En pocas palabras, cuando se calme el aplauso popular, Turquía tal vez se encontrará con una política exterior sin un marco conceptual que integre sus contradicciones: una mezcla insostenible de alianza con Estados Unidos y enfrentamiento con Israel, un modelo socioeconómico construido sobre la convergencia con Europa pero con el proceso de negociación para incorporarse a la UE estancado, un entusiasmo idealista por los demócratas musulmanes pero el mantenimiento de los vínculos con otros dirigentes autoritarios, exhibiciones públicas de devoción musulmana junto al apoyo a constituciones laicas, y debates enconados con todos los que pretenden aprovechar esas contradicciones para arrojar dudas sobre el papel de Turquía en Oriente Próximo, entre ellos los Estados de la UE deseosos de utilizar cualquier pretexto con el fin de retrasar aún más las negociaciones para su adhesión.

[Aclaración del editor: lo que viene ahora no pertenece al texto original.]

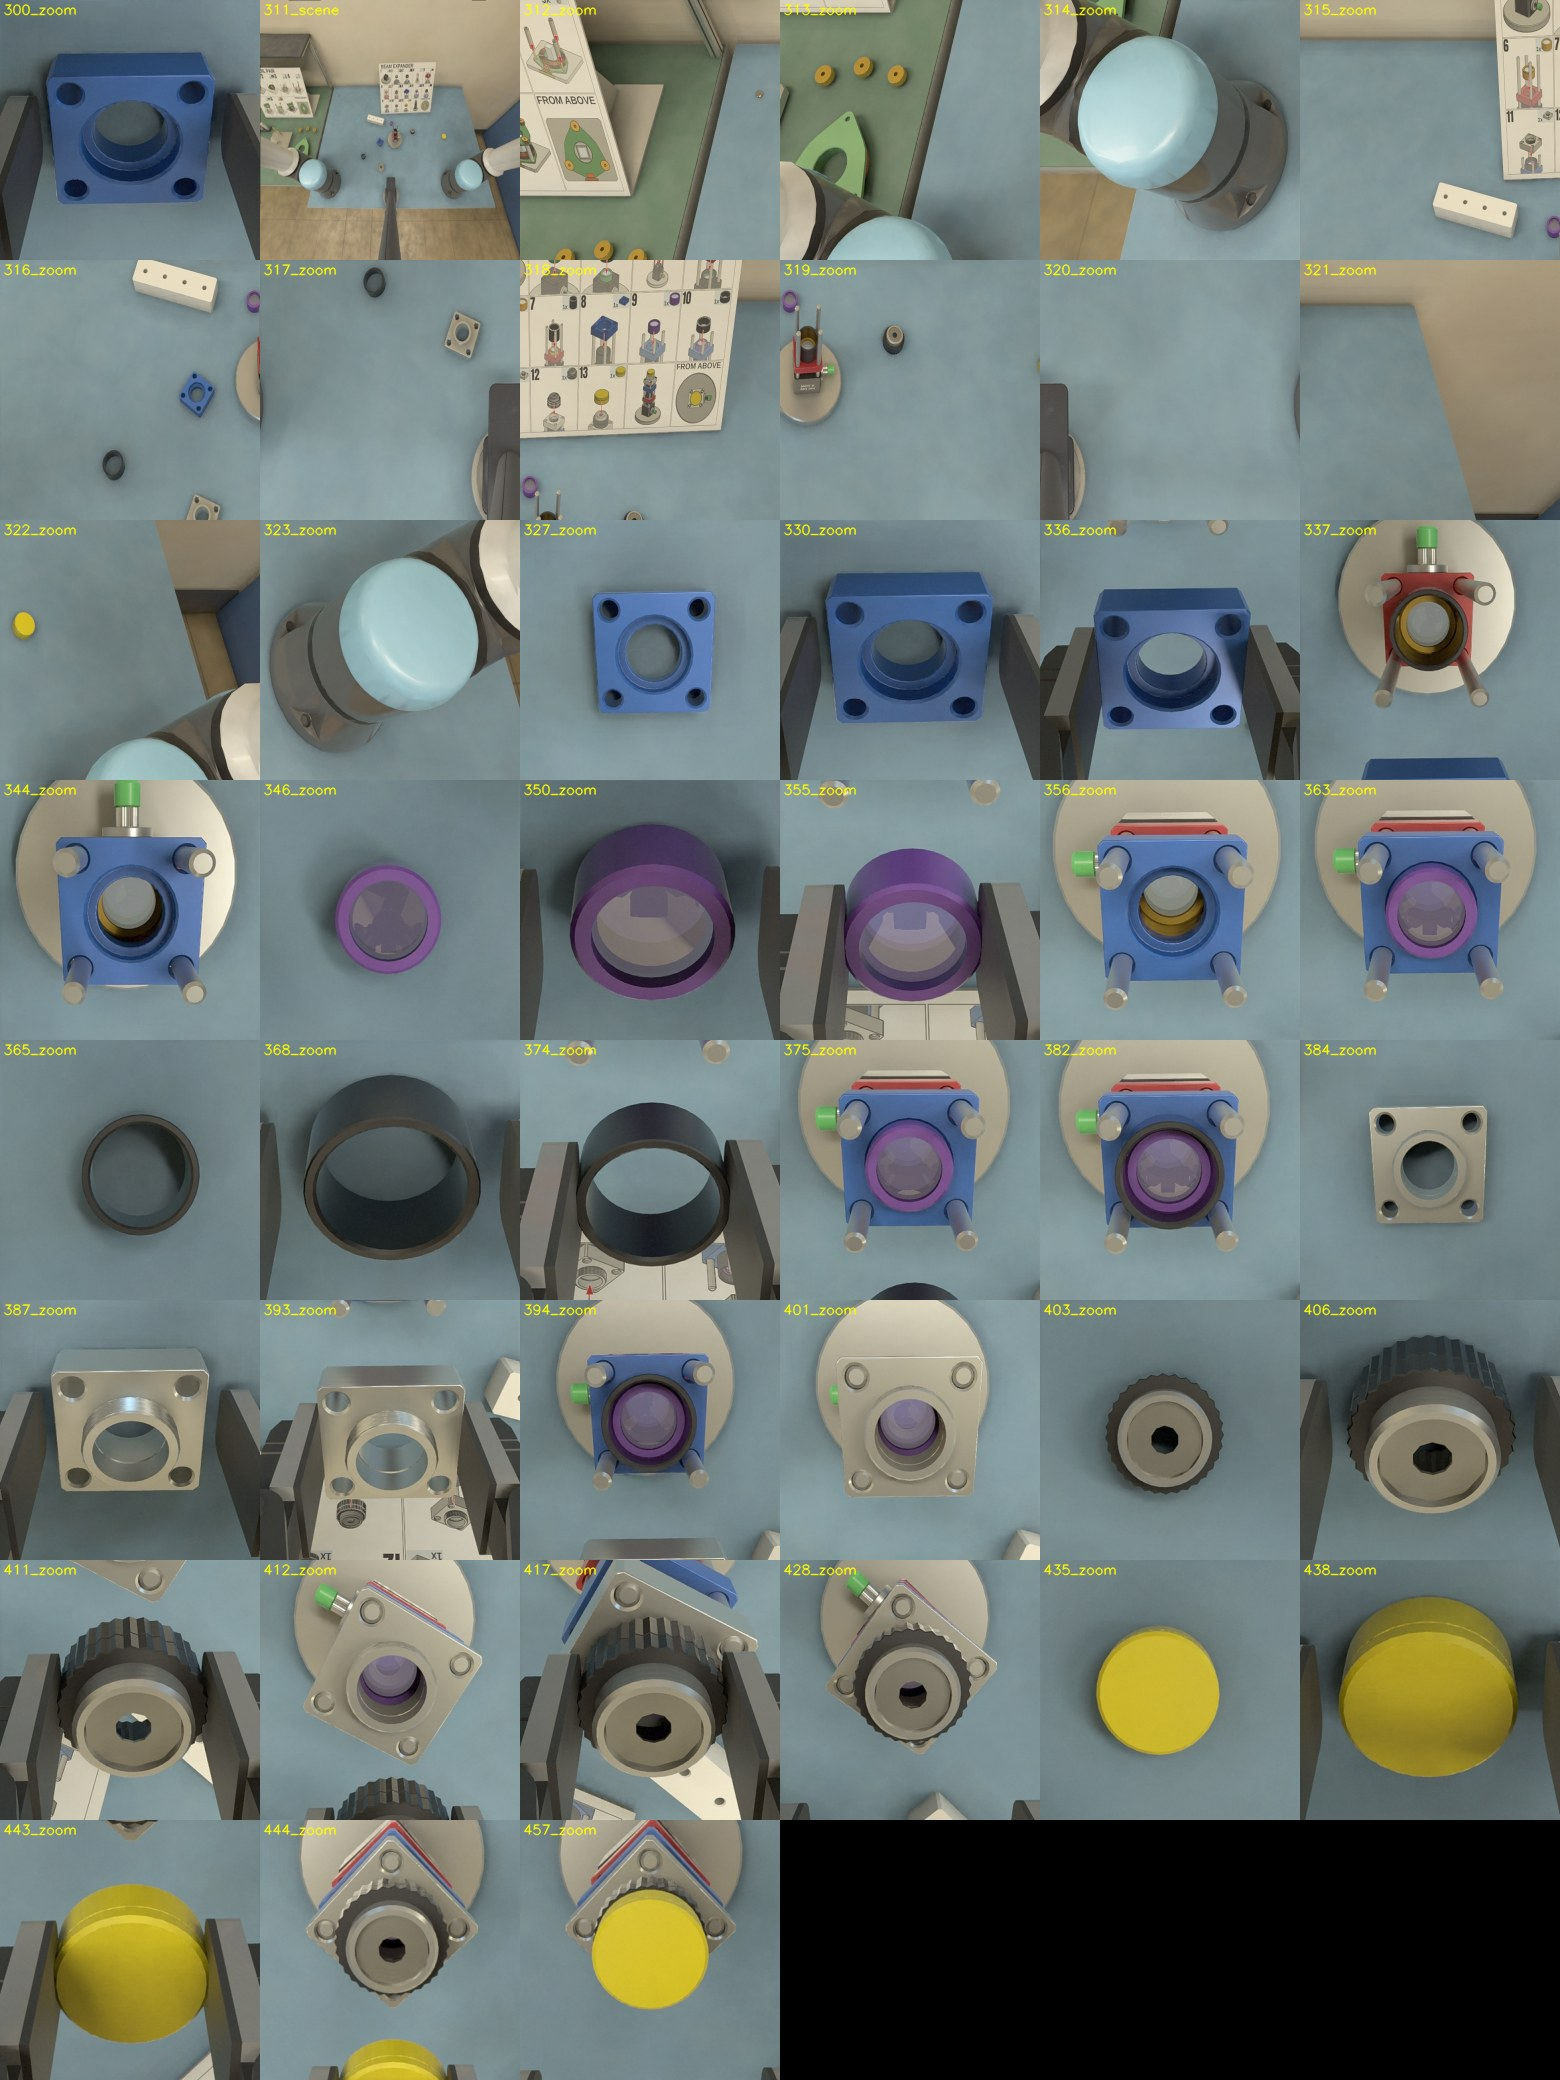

Turquía es débil asimismo en otros aspectos más próximos a casa, como las facturas que han quedado sin pagar durante sus incursiones en el mundo árabe. Tras el fracaso de las intermitentes negociaciones de paz con los kurdos turcos, en los últimos cinco meses, la escalada llevada a cabo por los rebeldes ha matado a más de 250 personas, entre ellos 115 miembros de las fuerzas de seguridad y 31 civiles. La economía turca también está en peligro, porque el consumo alimentado por el crédito está llegando a su techo, el déficit de cuenta corriente sobrepasa el 10% del PIB y, tras un sólido comportamiento económico en la primera década del siglo, el Fondo Monetario Internacional predice que el crecimiento de Turquía se reducirá al 2,2% el próximo año. La polarización política interna, el estancamiento del proceso de reforma de la UE, una actitud cada vez más autoritaria ante la libertad de expresión, y las malas notas en igualdad de género, transparencia y educación, significan que Turquía, a veces, refleja tanto ciertos aspectos del pasado del mundo árabe como una vía posible hacia un futuro mejor y más integrado.
La política regional de “cero problemas” que estableció Turquía a mediados de la pasada década tenía unos objetivos espléndidos. A largo plazo, Turquía necesita volver a lo que hizo que esa política funcionara tan bien: unos canales de comunicación abiertos a todos, desde Irán hasta Israel, un tratamiento equilibrado de todos los actores árabes nuevos, sin alinearse con los movimientos islámicos afines, y una reactivación del proceso de adhesión a la UE. Conviene destacar que el año en el que más avanzaron las reformas para entrar en la UE, 2004, fue el periodo en el que el país experimentó su mayor índice de crecimiento desde el comienzo del siglo, un 9,4%. Si Turquía quiere ser un modelo genuino para los demócratas árabes y, de esa forma, establecer una influencia positiva duradera en la región, debería dar un paso atrás y pensar en adoptar lo que mejor le ha funcionado hasta ahora.
* Peter Harling y Hugh Pope escriben sobre Siria y Turquía respectivamente para el Grupo de Crisis Internacional. Traducción de María Luisa Rodríguez Tapia.